The opening segment revolves around a family Christmas in the opulent home of an Uppsala theatrical family in 1907. Ten year-old Bertil Guve and his younger sister Pernilla Alwin watch with fascination, if incomprehension as the grown-ups over-indulge in pleasures that are more carnal than Christian. But the festivities are curtailed by the death of the children's father and their lives take a further turn for the worse when mother Ewa Fröling marries martinet bishop Jan Malmsjö. Stifled by their stepfather's Lutheran austerity and hypocritical tyranny, the two siblings are rescued from virtual captivity by Jewish moneylender Erland Josephson, who, along with his puppet-making nephew, restores them to a world of magic and imagination within the safety of his antique shop.

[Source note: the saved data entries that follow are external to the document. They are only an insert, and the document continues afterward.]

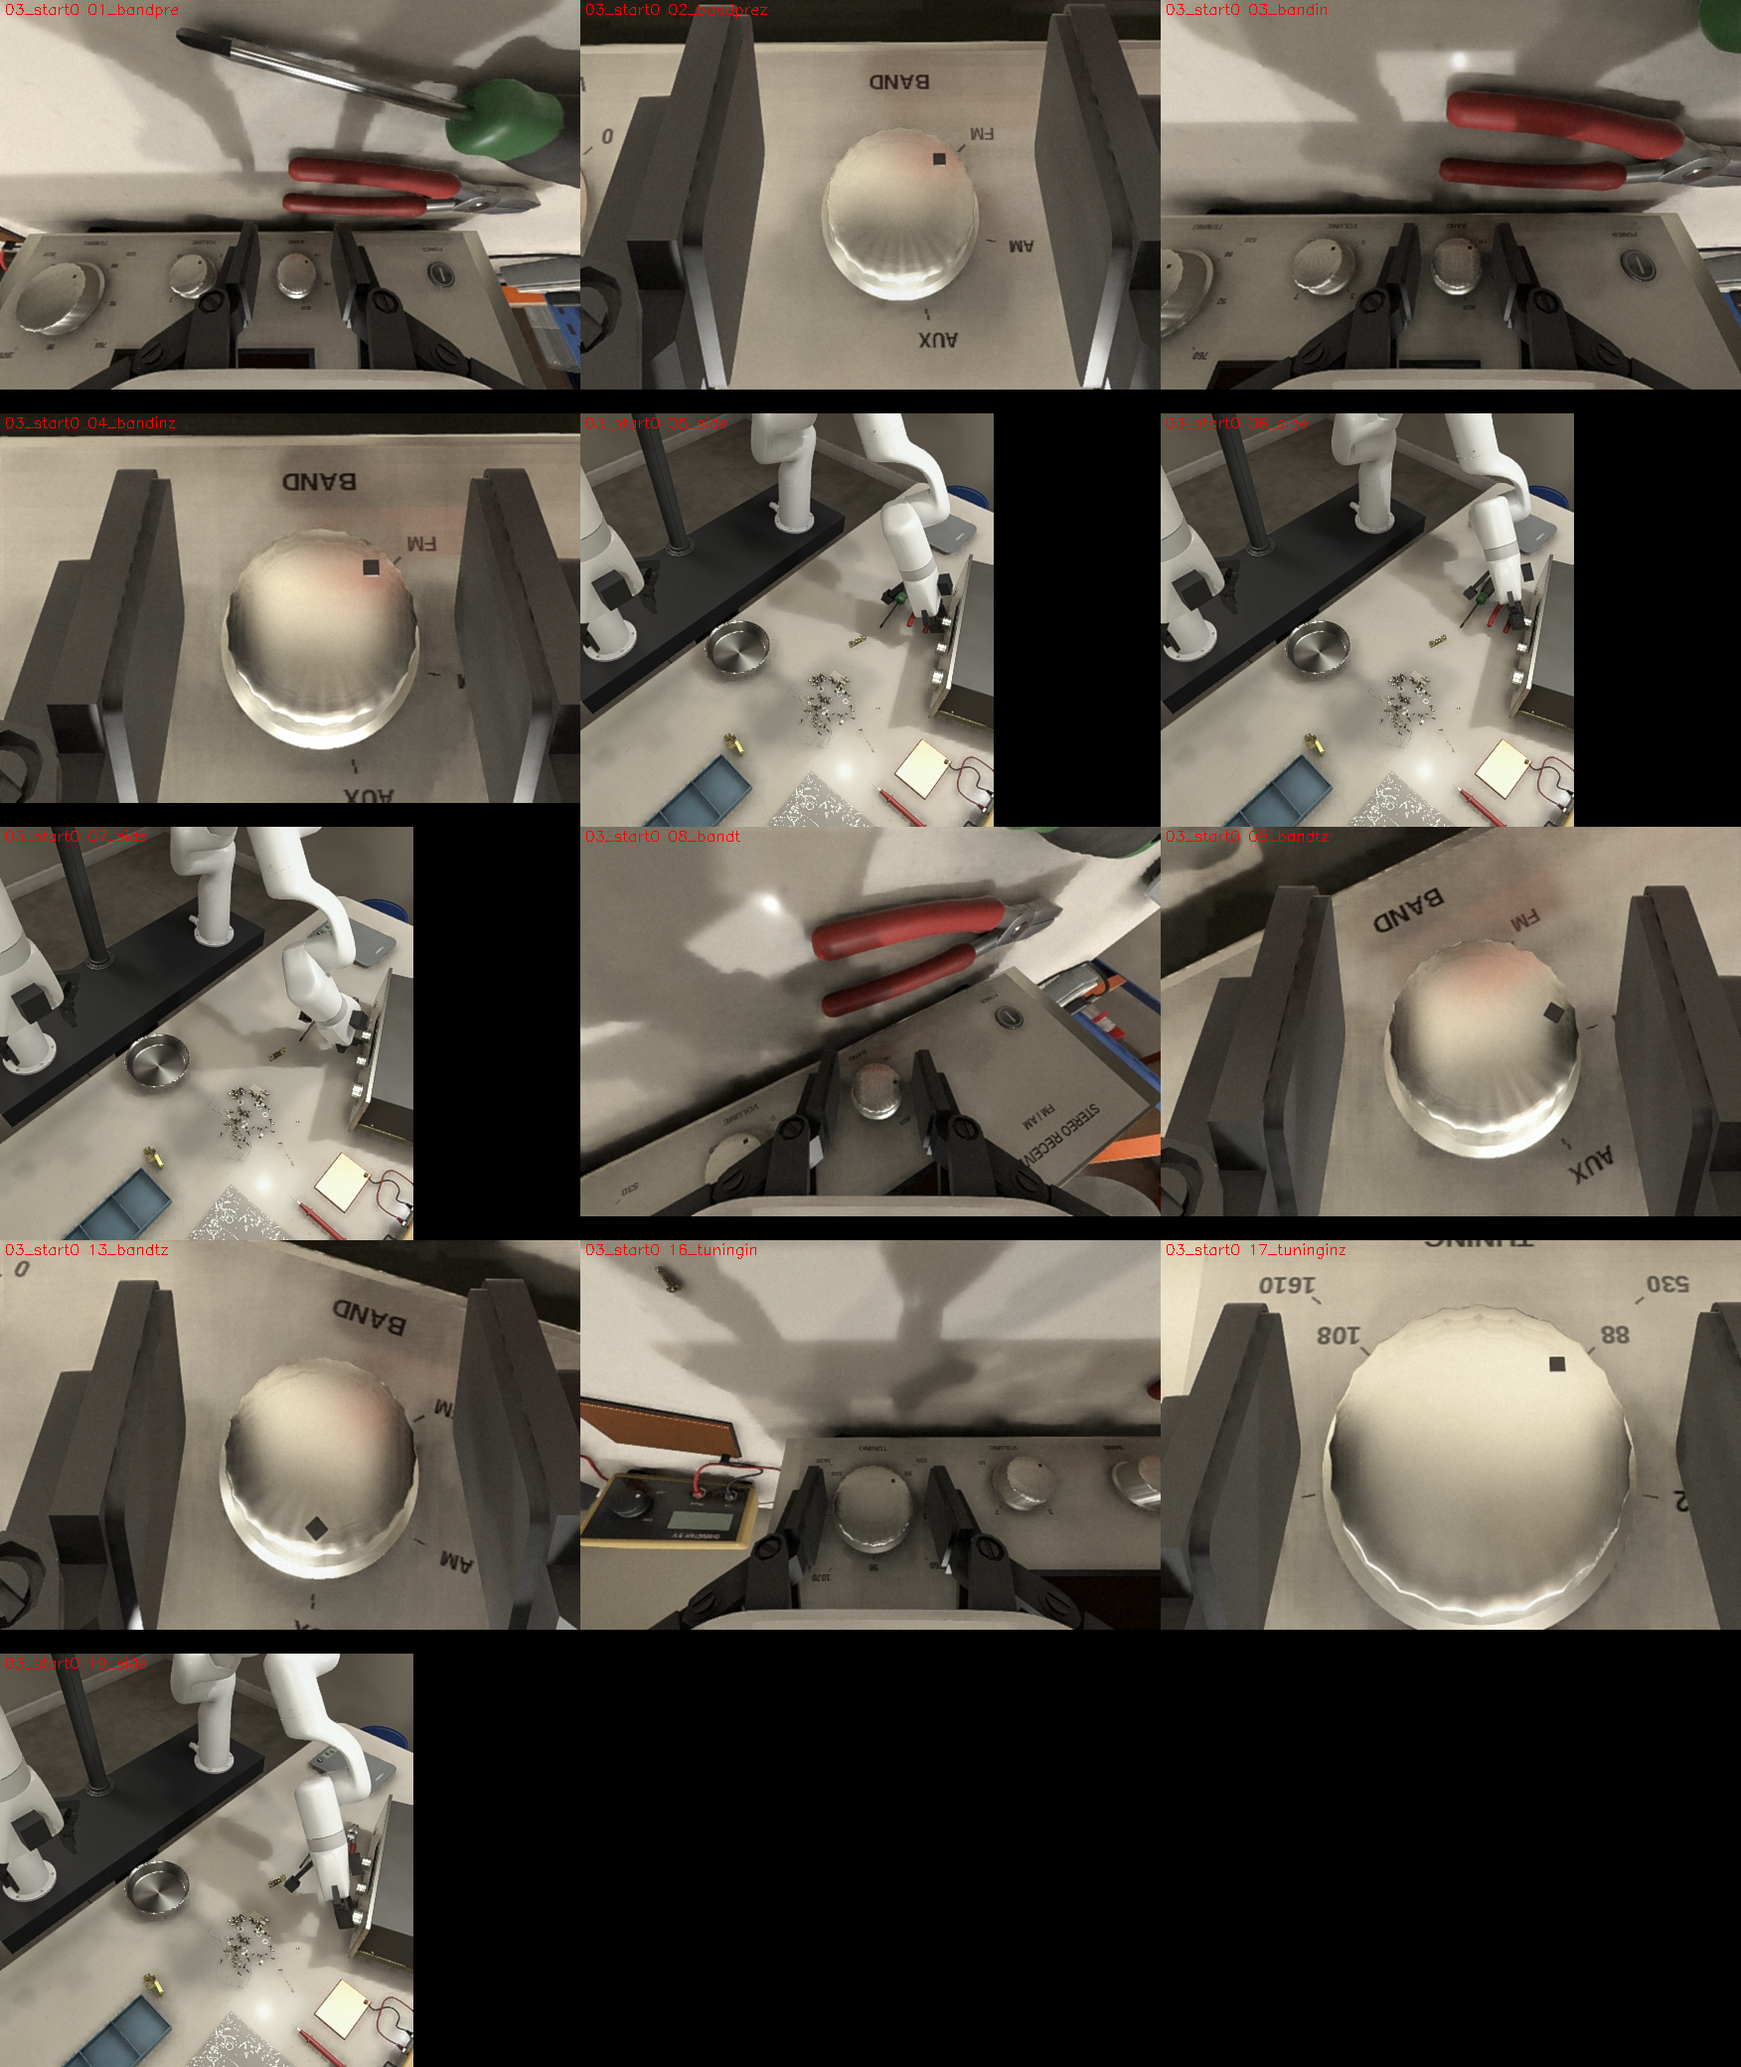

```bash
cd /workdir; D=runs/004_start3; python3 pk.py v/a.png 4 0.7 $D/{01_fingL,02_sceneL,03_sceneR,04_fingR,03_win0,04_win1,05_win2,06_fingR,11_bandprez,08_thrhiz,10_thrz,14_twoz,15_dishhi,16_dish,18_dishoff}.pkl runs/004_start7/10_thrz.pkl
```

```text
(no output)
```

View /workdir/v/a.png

With its obvious references to past and present traumas, Bergman clearly intended this sprawling saga to exorcise some ghosts. But he was also determined to wreak allegorical revenge on those who had driven him from home, while also confounding the critics who had declared him a spent force after From the Life of the Marionettes (1980). Yet even though he announced that this would be his last picture, Bergman found funding hard to come by, especially as he wished to make a five-hour television version of the story in addition to a 188-minute feature. Finnish friend Jörn Donner, who was head of the Swedish Film Institute, eventually brokered a co-production deal for the $6 million required for a period extravaganza with some 60 speaking parts and 1200 extras. It proved money well spent, as the film won four Academy Awards and revived Bergman's critical reputation.